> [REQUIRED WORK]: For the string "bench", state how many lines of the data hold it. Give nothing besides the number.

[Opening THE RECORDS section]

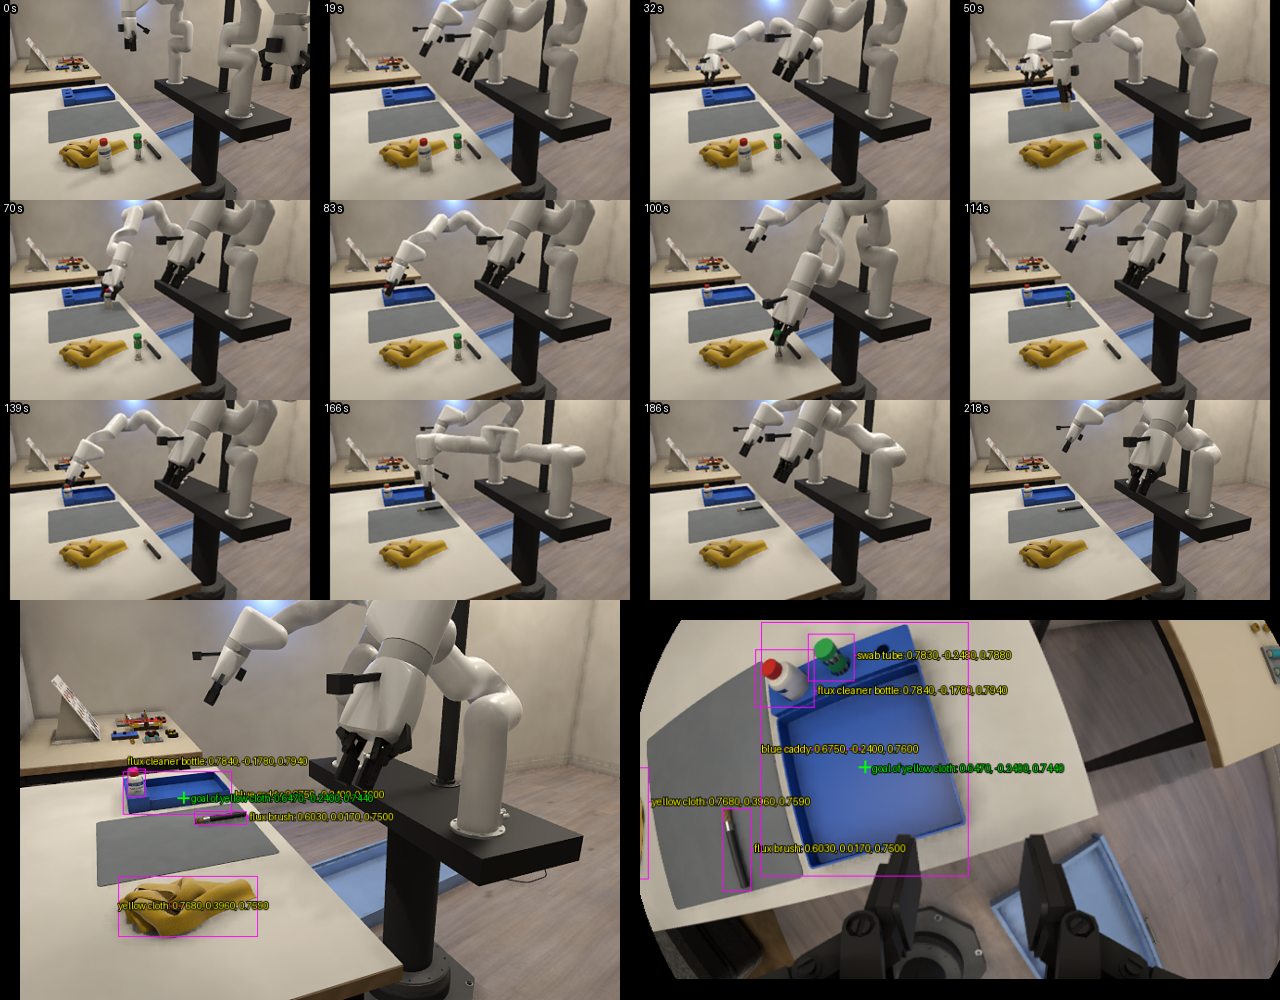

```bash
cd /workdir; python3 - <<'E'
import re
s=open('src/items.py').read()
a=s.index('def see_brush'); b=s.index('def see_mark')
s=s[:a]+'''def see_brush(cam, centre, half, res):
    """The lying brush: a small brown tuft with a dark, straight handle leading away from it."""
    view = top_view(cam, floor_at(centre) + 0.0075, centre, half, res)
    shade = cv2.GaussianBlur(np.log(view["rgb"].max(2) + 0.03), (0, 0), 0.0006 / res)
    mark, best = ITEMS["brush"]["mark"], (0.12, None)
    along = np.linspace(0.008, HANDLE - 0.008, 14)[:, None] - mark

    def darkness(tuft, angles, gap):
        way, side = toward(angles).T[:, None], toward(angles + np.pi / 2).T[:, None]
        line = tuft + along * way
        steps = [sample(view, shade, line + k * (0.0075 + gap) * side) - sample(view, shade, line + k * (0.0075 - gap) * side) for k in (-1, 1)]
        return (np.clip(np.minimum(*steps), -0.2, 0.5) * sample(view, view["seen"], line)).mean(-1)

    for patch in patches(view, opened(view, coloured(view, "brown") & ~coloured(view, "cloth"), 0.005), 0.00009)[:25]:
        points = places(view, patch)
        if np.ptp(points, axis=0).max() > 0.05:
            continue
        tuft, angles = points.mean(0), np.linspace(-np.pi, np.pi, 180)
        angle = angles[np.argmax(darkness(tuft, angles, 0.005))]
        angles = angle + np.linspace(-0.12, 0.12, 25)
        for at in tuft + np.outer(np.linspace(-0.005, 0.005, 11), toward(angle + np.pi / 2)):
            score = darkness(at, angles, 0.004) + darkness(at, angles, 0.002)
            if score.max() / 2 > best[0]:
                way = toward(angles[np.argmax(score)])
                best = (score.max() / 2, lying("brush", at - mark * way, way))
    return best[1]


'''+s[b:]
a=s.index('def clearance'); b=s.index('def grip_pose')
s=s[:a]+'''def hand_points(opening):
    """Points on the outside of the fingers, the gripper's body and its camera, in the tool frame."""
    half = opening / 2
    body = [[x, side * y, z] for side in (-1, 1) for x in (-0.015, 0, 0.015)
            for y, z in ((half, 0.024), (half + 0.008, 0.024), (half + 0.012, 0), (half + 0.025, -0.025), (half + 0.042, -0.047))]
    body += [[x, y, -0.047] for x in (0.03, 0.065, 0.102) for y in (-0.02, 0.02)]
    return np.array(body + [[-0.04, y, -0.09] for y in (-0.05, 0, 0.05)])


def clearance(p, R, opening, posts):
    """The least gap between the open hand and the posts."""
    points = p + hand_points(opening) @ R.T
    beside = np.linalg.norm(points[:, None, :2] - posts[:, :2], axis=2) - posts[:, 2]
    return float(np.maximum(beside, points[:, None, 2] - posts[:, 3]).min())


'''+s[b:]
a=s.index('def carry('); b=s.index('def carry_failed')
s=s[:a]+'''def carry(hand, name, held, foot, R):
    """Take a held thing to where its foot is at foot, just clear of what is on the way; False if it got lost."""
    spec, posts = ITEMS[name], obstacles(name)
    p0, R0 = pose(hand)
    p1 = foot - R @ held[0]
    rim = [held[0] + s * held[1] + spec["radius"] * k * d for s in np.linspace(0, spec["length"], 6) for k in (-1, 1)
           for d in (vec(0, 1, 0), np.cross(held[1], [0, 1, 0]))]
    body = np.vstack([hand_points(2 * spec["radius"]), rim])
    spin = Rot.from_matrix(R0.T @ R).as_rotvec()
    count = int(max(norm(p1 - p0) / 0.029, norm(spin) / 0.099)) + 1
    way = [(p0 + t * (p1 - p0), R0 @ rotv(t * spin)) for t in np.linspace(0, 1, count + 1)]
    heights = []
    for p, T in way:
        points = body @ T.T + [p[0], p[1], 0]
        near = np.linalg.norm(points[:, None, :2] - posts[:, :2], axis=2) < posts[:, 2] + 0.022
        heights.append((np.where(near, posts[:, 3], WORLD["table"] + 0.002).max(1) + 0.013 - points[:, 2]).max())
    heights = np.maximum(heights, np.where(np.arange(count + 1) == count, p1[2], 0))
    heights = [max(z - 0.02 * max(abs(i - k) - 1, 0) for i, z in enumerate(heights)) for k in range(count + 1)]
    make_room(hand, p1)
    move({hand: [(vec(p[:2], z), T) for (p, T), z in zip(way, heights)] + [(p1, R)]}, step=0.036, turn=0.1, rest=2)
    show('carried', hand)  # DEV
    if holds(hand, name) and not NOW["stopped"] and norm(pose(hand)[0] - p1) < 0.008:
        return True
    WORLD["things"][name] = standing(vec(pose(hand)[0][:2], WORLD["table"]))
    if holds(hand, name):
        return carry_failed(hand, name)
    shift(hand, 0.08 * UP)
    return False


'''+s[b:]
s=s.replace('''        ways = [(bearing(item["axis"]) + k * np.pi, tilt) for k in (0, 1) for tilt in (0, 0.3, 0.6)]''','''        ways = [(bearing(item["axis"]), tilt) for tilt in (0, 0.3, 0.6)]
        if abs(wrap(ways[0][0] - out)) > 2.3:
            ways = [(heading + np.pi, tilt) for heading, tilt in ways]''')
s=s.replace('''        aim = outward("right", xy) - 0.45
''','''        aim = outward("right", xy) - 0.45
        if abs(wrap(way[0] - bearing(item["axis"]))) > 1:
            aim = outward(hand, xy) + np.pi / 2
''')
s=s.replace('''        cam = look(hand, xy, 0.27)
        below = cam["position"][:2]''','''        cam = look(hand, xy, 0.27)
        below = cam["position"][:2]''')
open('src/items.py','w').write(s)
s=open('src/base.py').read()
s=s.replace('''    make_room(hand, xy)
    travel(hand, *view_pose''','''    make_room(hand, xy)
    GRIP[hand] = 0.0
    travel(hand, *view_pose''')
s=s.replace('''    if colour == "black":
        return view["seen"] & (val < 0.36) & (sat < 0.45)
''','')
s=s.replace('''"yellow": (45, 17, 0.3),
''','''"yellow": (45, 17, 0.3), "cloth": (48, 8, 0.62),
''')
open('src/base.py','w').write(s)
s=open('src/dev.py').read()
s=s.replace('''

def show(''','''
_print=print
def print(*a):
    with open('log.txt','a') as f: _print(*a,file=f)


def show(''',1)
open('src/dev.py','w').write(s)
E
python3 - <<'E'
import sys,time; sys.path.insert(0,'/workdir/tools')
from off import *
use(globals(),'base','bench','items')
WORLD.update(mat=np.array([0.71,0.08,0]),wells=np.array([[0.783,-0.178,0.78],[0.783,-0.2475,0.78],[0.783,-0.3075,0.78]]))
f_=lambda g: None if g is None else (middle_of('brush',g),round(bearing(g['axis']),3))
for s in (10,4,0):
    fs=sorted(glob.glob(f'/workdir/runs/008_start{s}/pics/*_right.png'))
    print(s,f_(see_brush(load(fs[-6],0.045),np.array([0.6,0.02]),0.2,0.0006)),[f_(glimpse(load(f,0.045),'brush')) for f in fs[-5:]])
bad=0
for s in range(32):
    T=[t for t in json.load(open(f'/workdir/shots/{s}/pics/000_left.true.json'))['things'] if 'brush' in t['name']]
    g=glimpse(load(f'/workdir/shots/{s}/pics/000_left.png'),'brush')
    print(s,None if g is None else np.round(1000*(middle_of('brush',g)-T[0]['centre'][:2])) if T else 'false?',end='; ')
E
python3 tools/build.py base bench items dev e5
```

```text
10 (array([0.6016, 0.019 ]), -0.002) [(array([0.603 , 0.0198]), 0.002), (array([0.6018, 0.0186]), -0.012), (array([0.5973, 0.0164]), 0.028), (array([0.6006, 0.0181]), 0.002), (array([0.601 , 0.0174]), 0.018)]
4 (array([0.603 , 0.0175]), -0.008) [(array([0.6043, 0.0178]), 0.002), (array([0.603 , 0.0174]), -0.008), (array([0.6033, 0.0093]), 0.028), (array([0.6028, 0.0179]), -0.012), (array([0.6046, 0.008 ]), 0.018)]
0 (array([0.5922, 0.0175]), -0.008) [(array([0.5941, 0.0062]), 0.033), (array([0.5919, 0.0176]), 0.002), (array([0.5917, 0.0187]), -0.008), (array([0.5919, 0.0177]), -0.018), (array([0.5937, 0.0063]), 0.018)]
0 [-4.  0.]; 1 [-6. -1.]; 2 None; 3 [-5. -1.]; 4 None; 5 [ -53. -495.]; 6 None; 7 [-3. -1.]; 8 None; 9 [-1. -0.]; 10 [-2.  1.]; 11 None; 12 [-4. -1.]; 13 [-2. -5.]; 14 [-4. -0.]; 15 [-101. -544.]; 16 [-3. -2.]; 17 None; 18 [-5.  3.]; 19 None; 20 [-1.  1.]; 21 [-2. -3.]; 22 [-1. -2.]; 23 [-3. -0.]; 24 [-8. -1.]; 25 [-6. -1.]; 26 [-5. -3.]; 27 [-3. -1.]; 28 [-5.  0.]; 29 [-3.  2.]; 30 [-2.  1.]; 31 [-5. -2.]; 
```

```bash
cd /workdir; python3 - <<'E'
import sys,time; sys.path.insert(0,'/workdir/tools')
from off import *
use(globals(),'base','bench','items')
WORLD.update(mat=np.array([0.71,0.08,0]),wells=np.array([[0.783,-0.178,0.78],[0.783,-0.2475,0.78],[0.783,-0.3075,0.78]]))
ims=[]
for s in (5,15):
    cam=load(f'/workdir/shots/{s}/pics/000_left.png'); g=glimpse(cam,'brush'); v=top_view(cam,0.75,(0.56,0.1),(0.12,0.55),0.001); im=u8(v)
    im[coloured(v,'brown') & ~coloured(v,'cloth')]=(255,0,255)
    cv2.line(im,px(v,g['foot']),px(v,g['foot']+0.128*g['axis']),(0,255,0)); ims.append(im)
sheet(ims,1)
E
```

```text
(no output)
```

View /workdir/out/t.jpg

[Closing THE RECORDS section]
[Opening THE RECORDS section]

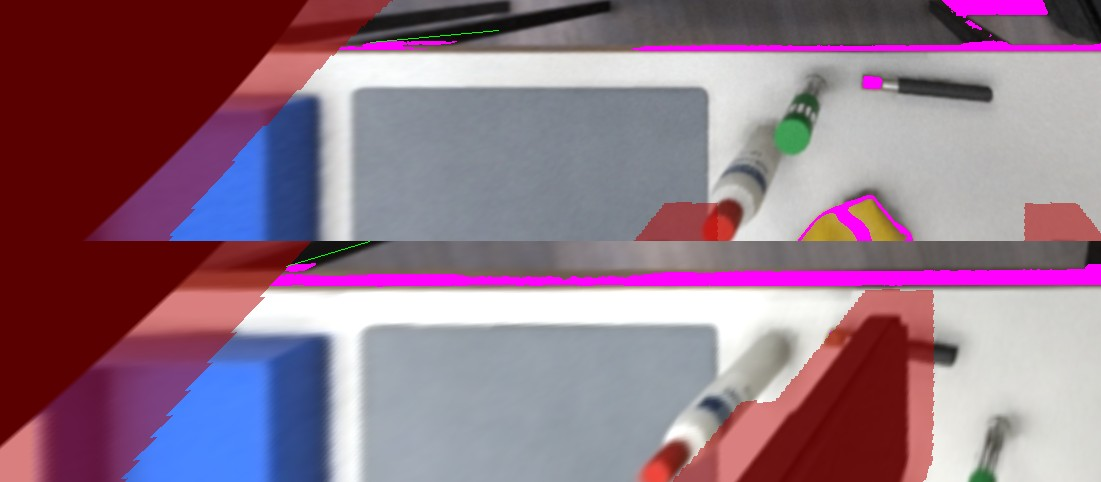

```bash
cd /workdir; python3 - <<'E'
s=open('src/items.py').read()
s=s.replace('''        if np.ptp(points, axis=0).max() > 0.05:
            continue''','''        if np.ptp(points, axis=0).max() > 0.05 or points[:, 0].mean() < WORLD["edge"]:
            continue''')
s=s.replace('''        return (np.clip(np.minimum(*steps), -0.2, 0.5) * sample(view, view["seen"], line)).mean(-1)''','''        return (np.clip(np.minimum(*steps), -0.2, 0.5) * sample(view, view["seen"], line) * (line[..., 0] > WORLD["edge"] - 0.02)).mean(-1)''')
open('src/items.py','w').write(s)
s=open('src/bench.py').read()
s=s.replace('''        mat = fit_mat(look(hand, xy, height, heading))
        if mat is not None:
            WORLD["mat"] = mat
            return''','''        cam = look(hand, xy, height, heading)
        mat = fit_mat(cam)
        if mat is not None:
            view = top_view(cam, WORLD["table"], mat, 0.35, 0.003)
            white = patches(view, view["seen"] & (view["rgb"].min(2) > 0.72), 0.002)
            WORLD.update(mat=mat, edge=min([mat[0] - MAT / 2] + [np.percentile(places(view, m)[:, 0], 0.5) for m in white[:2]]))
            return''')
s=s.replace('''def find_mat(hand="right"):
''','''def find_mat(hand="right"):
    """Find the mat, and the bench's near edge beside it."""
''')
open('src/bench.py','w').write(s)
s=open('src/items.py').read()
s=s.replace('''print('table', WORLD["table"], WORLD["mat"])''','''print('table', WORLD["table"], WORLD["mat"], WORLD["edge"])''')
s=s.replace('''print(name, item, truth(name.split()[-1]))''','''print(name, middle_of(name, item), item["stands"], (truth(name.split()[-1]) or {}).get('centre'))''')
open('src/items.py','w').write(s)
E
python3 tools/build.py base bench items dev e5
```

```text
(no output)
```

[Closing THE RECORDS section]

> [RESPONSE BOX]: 7